A special report in the September 21 NCI Cancer Bulletin delineated recent advances in providing palliative care to patients undergoing cancer treatment. With advances in cancer care, some cancers have come to be viewed as chronic illnesses, with patients surviving for years and sometimes decades.

Still, many patients will die from their illnesses, notes Dr. James Tulsky, director of the Center for Palliative Care at Duke University. "There is a pressing need for end-of-life care, from symptoms management to provider care management to psychological and spiritual support," he says. NCI's Palliative Care Working Group is addressing that need by coordinating widespread efforts in research, education, and training and by collaborating with many government and nongovernment groups to improve care and reduce suffering for people living with advanced cancer.

"We need more evidence-based research to give better end-of-life care," says Andrea Denicoff, the NCI coordinator for palliative care initiatives. She notes that even though the science is strong on treating cancer pain, misunderstandings about and barriers to effective pain management are still common among caregivers, patients, and physicians.

Research has shown that many physicians need education about discussing and delivering evidence-based palliative care early in the treatment continuum. Dr. Tulsky and his colleagues have been conducting a study called SCOPE: Studying Communication in Oncologist Patient Encounters. After attending a lecture on patient communication, 50 oncologists had their regular conversations with advanced cancer patients recorded. Half of the oncologists received CD-ROMs containing their conversations, along with comments by SCOPE staff on how well the physician communicated.

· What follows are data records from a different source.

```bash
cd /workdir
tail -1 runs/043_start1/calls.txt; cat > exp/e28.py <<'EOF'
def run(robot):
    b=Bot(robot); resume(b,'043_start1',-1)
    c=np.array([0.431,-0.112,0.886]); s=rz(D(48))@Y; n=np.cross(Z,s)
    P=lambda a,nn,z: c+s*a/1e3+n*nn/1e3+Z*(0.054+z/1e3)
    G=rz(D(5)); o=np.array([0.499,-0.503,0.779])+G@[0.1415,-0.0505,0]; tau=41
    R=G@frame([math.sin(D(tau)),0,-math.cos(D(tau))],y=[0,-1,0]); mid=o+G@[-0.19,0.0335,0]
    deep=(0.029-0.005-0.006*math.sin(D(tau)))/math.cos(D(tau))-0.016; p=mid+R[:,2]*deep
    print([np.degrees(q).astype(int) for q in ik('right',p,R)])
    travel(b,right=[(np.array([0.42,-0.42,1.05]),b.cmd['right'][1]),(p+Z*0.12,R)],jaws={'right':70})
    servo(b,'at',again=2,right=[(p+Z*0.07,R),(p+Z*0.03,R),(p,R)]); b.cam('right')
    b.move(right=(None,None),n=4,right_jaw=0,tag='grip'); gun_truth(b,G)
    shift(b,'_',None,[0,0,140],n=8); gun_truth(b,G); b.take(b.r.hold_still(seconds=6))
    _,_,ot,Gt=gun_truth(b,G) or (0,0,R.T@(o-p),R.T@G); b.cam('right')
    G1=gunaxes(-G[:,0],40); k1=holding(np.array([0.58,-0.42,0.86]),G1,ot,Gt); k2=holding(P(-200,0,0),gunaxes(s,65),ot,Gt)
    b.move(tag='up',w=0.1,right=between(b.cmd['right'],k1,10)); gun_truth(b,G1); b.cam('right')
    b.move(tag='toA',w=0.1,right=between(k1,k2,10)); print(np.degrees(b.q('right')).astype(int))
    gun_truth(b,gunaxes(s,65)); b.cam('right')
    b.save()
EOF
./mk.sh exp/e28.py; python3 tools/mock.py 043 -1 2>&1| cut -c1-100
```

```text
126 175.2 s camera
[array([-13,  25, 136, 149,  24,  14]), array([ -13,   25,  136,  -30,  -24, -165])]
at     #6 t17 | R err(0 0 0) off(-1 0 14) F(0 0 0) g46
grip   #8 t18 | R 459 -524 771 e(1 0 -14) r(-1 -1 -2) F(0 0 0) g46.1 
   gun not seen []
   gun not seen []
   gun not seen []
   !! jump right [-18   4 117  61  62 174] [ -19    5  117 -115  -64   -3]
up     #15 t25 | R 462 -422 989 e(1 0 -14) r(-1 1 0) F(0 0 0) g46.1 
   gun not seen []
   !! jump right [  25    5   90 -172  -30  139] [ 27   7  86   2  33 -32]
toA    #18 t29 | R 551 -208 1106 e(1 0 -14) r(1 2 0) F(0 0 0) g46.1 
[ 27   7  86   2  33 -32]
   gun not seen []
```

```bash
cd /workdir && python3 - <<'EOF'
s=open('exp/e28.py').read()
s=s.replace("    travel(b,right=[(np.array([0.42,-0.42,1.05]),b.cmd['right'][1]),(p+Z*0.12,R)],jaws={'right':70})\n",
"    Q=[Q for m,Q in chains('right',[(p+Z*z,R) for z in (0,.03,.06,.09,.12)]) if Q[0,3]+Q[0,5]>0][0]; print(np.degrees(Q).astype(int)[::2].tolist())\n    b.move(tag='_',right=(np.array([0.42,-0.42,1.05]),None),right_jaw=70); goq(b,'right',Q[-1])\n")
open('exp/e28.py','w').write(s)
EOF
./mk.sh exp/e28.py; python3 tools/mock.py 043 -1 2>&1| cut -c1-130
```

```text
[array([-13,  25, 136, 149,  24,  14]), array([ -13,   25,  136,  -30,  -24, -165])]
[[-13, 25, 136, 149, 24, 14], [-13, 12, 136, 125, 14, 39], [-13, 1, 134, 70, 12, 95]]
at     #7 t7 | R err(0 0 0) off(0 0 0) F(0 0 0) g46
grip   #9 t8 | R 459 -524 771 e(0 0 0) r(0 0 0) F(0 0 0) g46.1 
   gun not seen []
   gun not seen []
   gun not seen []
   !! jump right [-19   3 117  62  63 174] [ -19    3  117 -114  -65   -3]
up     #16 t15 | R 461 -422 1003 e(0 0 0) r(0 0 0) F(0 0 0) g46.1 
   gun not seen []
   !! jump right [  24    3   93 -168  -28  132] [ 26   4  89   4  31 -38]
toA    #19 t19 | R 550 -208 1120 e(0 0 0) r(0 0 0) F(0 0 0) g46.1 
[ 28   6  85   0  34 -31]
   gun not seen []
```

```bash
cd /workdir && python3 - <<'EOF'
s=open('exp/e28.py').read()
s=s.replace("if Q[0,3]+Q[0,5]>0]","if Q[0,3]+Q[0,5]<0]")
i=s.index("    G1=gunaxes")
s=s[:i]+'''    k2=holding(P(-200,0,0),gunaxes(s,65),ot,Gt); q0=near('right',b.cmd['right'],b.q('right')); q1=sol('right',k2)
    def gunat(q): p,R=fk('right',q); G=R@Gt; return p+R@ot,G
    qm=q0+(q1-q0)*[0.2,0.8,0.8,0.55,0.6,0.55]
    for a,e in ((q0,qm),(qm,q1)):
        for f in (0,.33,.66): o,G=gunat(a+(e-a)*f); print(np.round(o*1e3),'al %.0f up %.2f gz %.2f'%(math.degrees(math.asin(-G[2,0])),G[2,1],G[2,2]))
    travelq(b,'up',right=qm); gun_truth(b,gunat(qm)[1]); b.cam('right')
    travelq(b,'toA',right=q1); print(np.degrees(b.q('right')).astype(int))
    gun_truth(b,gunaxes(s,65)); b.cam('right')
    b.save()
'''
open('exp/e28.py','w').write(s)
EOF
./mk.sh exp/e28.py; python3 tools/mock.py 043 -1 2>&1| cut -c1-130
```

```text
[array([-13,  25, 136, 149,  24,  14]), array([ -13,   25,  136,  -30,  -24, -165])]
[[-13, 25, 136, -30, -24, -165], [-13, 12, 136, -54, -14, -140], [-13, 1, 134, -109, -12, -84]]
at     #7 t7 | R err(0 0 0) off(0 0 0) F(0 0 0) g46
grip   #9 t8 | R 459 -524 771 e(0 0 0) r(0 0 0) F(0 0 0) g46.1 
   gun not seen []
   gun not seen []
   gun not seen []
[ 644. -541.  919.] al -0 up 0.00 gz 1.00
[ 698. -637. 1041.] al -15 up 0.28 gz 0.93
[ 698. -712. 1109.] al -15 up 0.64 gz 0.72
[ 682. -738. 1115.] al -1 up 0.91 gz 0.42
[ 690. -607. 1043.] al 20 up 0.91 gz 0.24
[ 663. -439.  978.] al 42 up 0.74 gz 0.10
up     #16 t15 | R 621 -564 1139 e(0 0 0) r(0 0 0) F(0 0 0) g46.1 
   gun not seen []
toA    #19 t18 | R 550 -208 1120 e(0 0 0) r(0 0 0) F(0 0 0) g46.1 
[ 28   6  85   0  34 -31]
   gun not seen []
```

"This method allows oncologists to enhance their communication skills through feedback," Dr. Tulsky says. "We also ask the patients for their feedback on their anxiety levels and satisfaction with their doctors; this gives us qualitative results."

Integrating palliative care early, Ms. Denicoff points out, improves symptom management and avoids a situation in which patients feel they are being given the either/or choice of being made comfortable or aggressively treating the disease. Instead, patients should have both treatment and symptom management along the disease trajectory. At the end of life, when the symptoms may be more frequent and intense, there should be a transition to more palliative care, according to Ms. Denicoff. "Doctors can help terminally ill patients die without suffering. That is a medical success - dying with unnecessary treatment or pain is not," she says.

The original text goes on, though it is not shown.